Higher integer scores (representing the number of abnormal test results) were associated with global cardiovascular disease after multivariable adjustment regardless of the type of subclinical atherosclerosis imaging test used (carotid intima‐media thickness or plaque in ARIC; coronary artery calcium in DHS and MESA), and across categories of sex, race, age, and 10‐year cardiovascular risk estimated using pooled cohort equations. There were no significant interactions across subgroups (P interaction >0.05 across each subgroup). ARIC indicates Atherosclerosis Risk in Communities study; DHS, Dallas Heart Study, MESA, Multi‐Ethnic Study of Atherosclerosis; and PCE, pooled cohort equations.
Figure 3Absolute 3‐year global cardiovascular disease event rates in the combined cohorts stratified by pooled cohort equation‐estimated risk and the number of abnormal test results.
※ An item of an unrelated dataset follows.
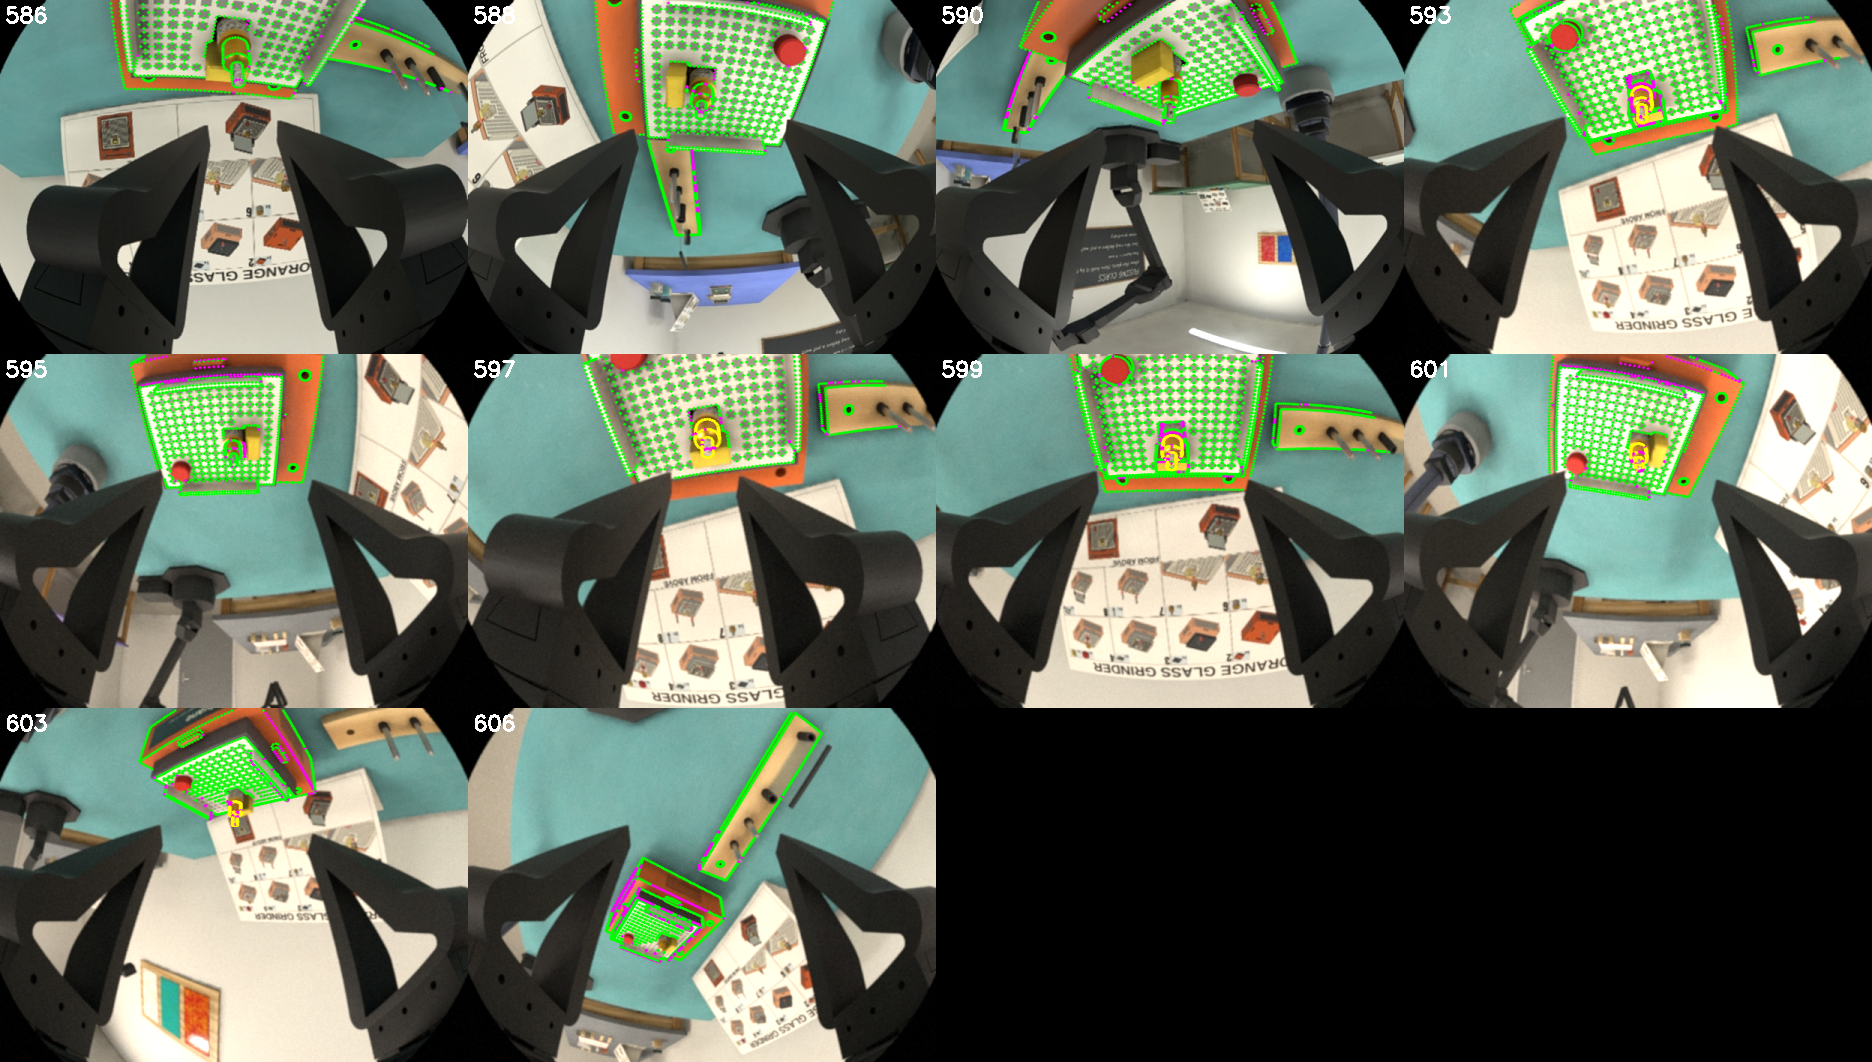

Higher integer scores (representing the number of abnormal test results) were associated with higher 3‐year global cardiovascular disease risk across pooled cohort equation categories, and, conversely, a low integer score (0 or 1) was associated with lower global cardiovascular disease risk even among individuals with borderline or elevated 10‐year risk by pooled cohort equations. PCE indicates pooled cohort equations.